Setelah sesi Ignite Stage I, dilanjutkan dengan Sesi Panelis yang diawali Deputi Bidang Sistem dan Strategi BNPB, Raditya Jati selaku pembicara kunci. Dalam penjelasannya, Raditya Jati memberikan gambaran pentingnya resiliensi masyarakat pesisir dan pulau-pulau kecil. Indonesia adalah negara kepulauan yang rawan bencana dan bencana tsunami Aceh menjadi wake up call bagi kita.
“Kepulauan di Indonesia berzona merah dan kuning, kita harus melihat bahwa risiko akan lebih tinggi, tapi bukan berarti kita menyerah.” jelas Raditya, dalam keterangan persnya, beberapa waktu lalu.
BACA JUGA:ADEXCO 2025 Jadi Panggung Inovasi dan Kolaborasi Penanggulangan Bencana Berkelanjutan
Raditya Jati menekankan bahwa bangsa Indonesia tidak bisa menyerah pada situasi ini, tapi justru menjadi momentum untuk membangun kesadaran kolektif agar siap menghadapi ancaman.
Direktur Kelautan dan Perikanan Bappenas, Mohamad Rahmat Mulianda melanjutkan paparan mengenai tantangan pembangunan dan perpindahan penduduk akibat penggenangan wilayah pesisir yang disebabkan oleh perubahan iklim. Ini sangat rentan untuk terjadi pergeseran tata ruang. Kondisi ini harus dikelola dengan baik untuk mencegah dampak buruk yang berkelanjutan. Potensi kerugian yang ditimbulkan dapat mencapai Rp72,9 triliun jika wilayah pesisir tidak dapat mengantisipasi risiko bencana terhadap kegiatan ekonomi.

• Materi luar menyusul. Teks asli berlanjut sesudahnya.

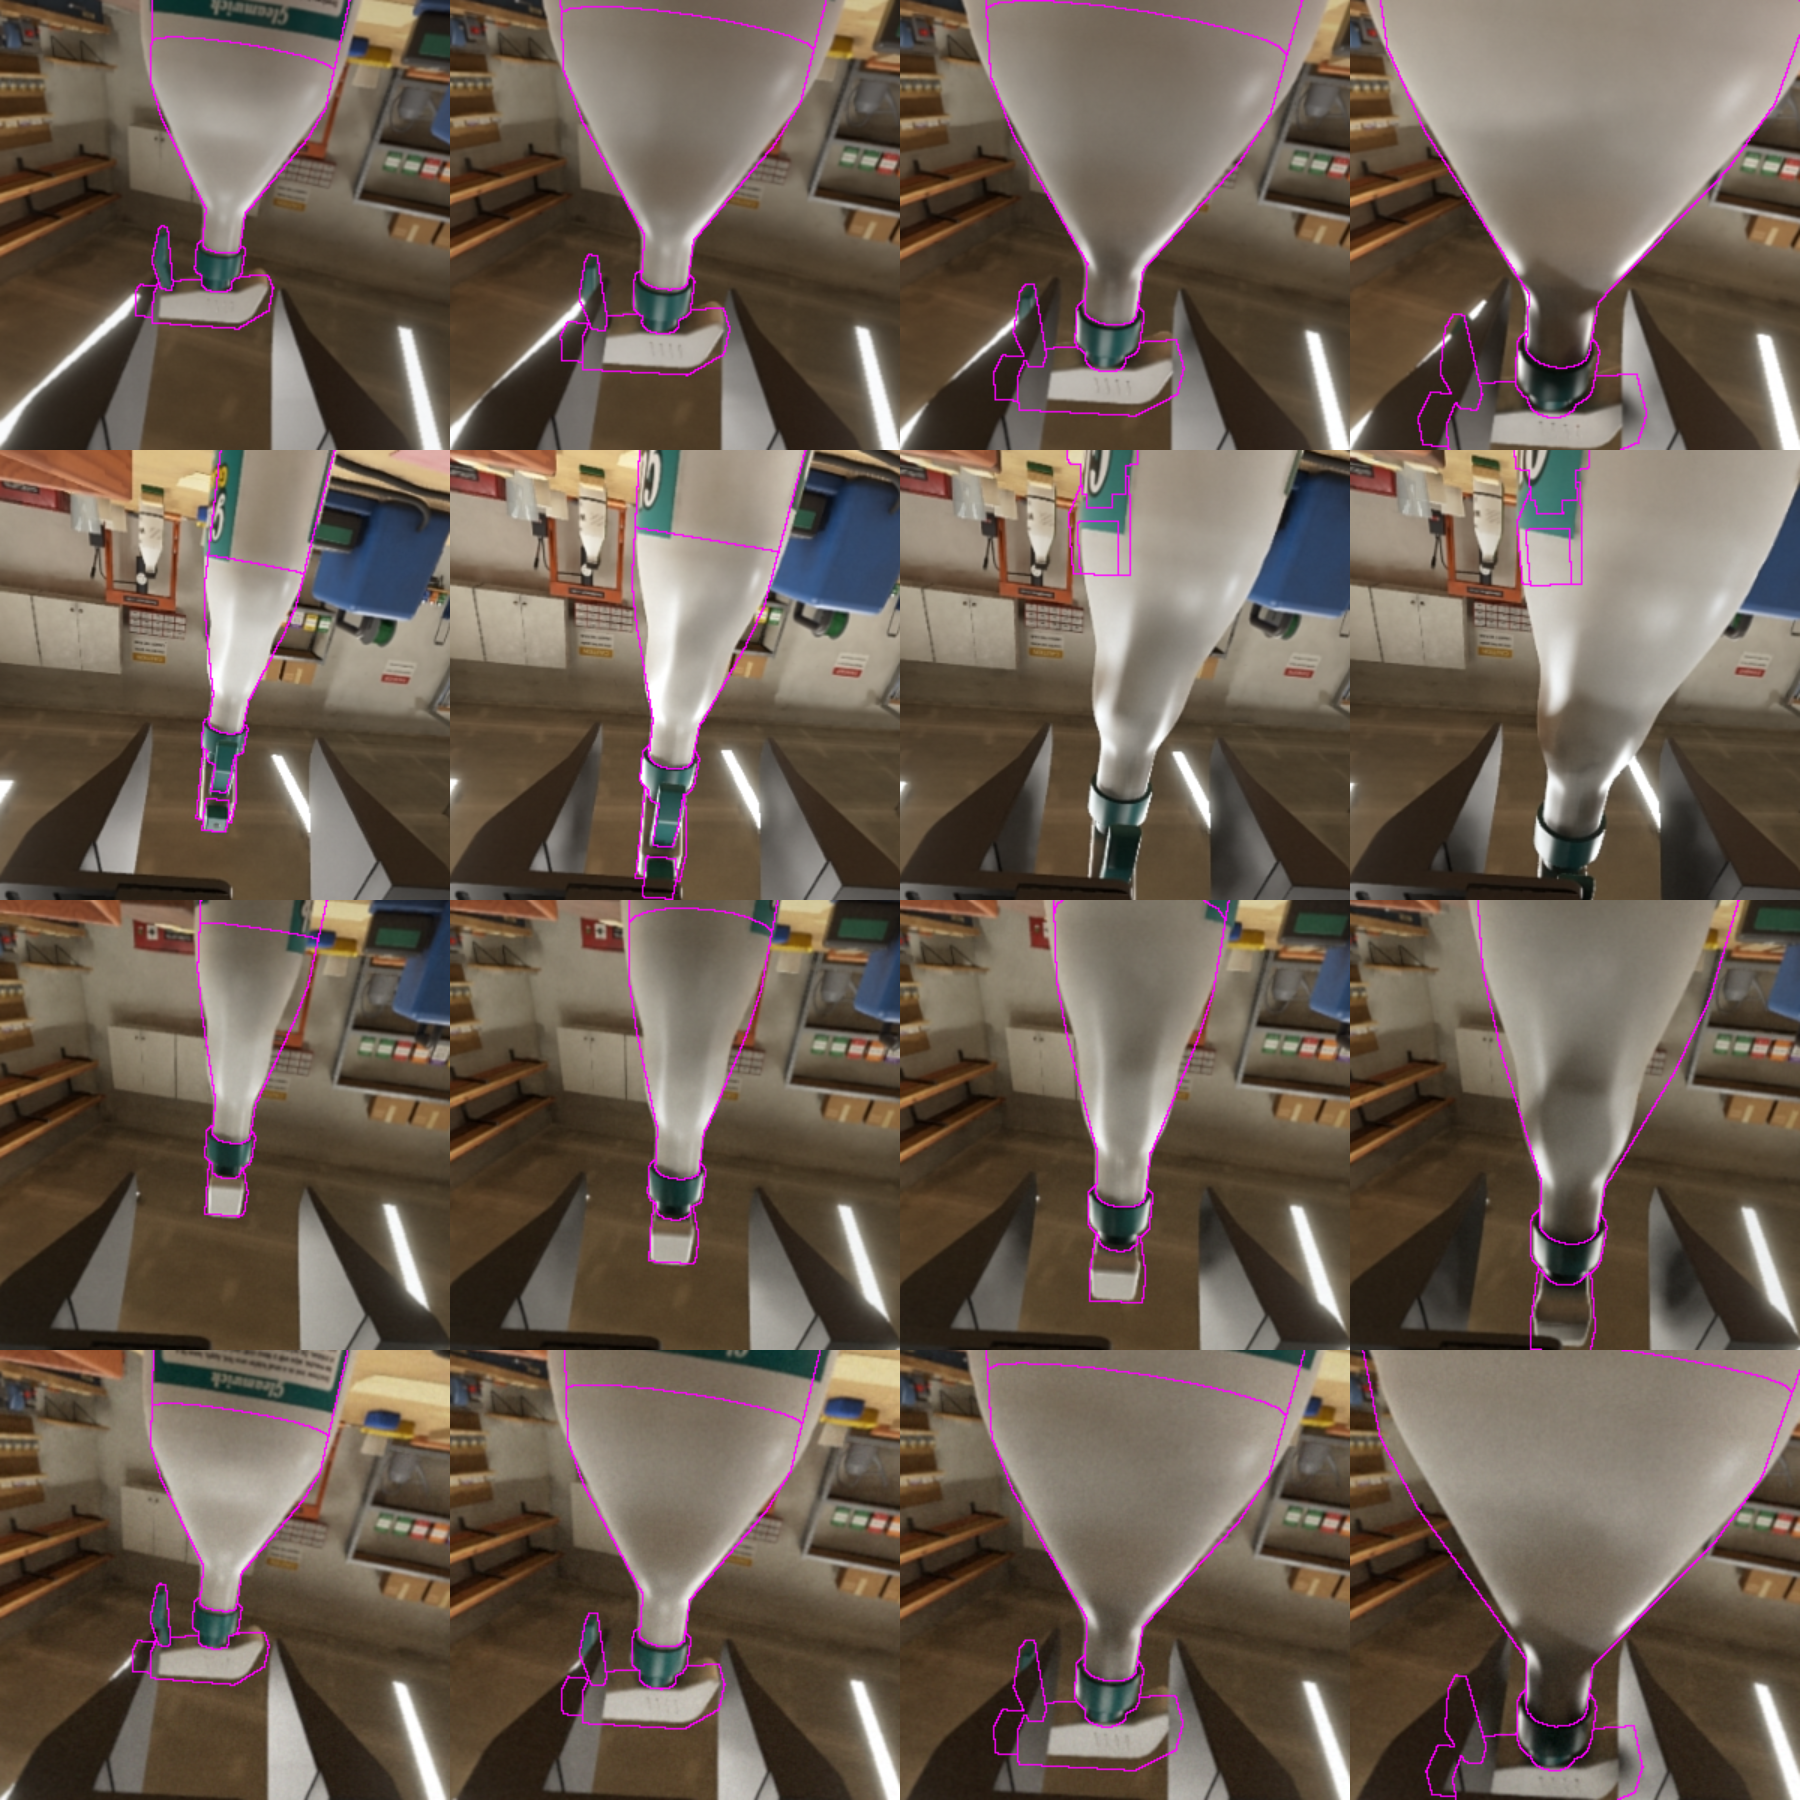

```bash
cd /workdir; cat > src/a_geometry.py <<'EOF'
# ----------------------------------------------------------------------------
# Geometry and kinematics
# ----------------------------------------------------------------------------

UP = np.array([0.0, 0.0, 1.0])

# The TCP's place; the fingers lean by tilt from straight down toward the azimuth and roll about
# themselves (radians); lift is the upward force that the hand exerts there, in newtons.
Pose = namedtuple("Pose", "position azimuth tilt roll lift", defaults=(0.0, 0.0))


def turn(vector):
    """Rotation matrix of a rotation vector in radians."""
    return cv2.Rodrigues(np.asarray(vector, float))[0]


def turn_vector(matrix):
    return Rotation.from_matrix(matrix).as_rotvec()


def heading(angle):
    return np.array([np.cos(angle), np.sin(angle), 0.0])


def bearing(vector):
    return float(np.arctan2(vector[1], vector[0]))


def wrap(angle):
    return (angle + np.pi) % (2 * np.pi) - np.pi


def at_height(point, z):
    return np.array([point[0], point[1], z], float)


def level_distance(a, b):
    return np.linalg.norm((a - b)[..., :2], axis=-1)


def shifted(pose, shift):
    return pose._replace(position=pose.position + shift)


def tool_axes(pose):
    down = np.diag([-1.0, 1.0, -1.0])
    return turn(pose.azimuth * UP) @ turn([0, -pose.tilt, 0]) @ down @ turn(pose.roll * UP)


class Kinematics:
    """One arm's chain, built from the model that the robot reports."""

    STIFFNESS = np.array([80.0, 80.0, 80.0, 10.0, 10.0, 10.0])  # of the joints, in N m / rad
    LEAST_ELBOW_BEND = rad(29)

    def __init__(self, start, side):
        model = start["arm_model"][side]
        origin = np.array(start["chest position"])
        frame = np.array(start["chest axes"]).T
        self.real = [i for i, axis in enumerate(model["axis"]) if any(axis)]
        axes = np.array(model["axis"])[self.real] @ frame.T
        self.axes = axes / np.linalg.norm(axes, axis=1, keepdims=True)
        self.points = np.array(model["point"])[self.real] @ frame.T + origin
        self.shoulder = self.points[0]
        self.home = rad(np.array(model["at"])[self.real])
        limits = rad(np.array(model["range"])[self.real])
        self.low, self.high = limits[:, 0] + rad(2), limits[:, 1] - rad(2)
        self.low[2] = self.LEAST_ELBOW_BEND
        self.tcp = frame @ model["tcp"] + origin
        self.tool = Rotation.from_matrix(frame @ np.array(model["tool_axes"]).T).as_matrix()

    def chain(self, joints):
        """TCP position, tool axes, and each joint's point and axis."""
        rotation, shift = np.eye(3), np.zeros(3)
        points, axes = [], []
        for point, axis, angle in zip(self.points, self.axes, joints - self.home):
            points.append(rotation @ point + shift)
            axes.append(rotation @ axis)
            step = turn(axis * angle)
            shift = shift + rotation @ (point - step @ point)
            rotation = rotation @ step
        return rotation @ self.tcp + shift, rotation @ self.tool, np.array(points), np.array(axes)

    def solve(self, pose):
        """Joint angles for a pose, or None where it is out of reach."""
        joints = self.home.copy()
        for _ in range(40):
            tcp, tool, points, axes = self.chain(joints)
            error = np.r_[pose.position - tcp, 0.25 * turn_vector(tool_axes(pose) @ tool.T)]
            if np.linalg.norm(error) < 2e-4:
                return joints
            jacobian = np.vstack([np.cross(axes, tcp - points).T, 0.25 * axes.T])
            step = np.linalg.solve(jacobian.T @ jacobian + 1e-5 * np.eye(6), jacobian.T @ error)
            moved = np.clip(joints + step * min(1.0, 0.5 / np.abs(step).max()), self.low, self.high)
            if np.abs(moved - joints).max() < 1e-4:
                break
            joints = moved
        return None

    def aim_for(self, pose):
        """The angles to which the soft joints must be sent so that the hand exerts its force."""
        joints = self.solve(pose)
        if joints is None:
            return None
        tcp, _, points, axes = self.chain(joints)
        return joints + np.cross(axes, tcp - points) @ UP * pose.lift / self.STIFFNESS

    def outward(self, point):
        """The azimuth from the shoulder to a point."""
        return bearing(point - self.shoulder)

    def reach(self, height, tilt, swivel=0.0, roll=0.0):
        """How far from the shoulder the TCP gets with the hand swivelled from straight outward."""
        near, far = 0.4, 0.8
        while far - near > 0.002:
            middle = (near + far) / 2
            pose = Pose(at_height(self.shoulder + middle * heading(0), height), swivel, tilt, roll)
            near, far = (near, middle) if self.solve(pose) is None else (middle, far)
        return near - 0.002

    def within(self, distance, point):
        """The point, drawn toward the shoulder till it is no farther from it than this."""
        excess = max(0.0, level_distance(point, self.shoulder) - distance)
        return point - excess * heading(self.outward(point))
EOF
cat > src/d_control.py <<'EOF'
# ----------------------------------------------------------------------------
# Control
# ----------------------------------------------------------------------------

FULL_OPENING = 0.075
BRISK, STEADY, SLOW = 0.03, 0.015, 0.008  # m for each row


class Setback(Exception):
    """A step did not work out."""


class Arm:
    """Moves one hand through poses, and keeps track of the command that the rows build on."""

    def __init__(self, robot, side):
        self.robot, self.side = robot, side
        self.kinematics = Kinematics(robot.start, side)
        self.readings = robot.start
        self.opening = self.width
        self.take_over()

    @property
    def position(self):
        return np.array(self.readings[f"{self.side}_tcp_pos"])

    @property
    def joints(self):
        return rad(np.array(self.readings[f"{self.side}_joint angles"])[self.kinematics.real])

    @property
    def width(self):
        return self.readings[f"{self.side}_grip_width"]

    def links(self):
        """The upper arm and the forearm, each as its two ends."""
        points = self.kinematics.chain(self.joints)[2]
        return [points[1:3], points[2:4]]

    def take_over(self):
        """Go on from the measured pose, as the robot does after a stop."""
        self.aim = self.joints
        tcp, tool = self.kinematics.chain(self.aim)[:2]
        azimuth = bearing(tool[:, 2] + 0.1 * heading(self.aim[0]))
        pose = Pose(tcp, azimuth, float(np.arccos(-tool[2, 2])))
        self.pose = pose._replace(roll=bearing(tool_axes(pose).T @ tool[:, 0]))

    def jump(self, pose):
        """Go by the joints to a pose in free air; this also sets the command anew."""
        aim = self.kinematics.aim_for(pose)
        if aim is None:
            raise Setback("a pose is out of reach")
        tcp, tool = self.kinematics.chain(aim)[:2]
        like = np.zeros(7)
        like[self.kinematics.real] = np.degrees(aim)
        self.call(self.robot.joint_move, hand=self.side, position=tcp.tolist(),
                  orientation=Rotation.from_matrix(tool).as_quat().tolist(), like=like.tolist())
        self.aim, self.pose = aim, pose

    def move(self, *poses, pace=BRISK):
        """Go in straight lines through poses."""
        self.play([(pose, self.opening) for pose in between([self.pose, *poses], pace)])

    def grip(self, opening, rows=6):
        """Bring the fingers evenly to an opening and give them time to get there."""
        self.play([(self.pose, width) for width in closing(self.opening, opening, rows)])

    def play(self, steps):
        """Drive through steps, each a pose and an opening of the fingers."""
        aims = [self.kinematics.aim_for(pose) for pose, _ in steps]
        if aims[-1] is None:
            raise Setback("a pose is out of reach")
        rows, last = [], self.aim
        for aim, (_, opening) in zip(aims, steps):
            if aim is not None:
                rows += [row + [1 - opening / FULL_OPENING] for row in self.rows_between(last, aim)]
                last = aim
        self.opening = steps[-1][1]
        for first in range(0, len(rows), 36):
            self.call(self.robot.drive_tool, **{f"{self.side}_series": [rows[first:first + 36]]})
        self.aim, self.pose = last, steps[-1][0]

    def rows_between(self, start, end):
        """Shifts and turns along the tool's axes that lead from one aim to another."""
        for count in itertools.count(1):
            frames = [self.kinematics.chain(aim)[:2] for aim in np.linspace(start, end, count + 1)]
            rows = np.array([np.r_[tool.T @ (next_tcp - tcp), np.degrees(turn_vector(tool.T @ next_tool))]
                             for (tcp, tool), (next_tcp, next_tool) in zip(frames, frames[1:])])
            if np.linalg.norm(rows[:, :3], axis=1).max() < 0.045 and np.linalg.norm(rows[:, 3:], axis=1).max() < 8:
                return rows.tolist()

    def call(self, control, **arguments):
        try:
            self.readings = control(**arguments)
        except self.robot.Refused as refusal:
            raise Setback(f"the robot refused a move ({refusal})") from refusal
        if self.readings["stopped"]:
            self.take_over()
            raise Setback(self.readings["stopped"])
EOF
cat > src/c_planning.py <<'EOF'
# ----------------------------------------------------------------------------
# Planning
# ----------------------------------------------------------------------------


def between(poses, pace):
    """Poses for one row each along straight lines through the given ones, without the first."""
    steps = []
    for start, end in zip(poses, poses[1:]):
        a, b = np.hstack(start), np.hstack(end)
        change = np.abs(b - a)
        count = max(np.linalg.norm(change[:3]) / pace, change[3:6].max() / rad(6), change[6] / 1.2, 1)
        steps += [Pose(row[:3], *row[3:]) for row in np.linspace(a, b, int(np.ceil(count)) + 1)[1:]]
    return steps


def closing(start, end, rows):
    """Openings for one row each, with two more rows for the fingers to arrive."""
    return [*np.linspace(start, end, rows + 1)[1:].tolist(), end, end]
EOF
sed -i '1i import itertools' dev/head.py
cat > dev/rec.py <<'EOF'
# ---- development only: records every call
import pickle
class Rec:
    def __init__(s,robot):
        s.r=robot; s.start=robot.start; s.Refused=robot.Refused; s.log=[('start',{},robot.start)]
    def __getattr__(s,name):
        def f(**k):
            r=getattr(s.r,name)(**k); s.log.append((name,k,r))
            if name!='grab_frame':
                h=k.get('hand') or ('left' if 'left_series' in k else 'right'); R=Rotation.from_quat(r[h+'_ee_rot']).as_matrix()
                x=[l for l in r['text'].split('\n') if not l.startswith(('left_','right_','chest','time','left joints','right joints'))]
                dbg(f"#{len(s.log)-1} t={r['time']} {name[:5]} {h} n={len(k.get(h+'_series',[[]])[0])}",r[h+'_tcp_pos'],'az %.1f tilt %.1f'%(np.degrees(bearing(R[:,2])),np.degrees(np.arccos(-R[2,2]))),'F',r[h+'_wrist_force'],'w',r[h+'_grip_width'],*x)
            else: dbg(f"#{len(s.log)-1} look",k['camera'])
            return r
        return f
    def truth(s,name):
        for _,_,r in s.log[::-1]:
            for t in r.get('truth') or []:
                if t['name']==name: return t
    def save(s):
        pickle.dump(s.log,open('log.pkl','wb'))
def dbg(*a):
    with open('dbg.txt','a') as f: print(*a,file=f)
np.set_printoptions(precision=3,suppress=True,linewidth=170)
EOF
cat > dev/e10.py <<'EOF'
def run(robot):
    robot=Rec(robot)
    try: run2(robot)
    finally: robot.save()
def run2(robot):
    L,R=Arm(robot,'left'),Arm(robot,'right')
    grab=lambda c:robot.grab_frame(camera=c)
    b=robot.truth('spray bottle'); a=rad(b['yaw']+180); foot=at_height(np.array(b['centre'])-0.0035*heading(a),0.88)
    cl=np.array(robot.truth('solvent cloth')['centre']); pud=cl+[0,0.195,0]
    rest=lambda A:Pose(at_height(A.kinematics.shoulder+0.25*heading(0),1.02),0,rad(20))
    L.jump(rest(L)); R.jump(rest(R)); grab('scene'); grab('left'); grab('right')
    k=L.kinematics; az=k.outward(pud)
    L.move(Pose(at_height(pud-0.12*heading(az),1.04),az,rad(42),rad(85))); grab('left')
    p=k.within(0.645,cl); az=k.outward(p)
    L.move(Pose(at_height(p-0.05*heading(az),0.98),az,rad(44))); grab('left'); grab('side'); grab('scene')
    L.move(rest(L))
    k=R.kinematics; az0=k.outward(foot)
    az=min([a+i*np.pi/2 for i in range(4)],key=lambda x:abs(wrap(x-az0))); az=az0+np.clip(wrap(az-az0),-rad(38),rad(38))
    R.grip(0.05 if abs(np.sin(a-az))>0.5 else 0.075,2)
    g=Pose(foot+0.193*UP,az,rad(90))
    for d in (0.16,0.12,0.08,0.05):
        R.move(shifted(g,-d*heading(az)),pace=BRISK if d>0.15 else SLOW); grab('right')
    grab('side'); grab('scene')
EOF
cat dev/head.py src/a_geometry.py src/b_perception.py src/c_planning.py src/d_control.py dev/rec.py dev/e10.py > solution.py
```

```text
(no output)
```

Hadir melalui daring, Direktur Perencanaan Ruang Perairan Kementerian Kelautan dan Perikanan (KKP), Abdi Tunggal Priyanto. Abdi menekankan penting melakukan perencanaan ruang laut yang terintegrasi dan mempertimbangkan mitigasi bencana. Penurunan daya dukung lingkungan dan sosial terjadi akibat tata ruang di wilayah pesisir yang sangat kompleks. Hal ini diperparah dengan kondisi penurunan tanah.
Manajer Program Bidang Lingkungan Dompet Dhuafa, Ahmad Baihaqi memaparkan program lembaganya yang telah dijalankan berada di wilayah Timur Sloko, Demak. Wilayah ini menghadapi kondisi yang sangat ironis: pembangunan proyek tol laut dan tanggul laut yang seharusnya menjadi solusi, justru memperparah kondisi rob dan kini menyebabkan kekeringan.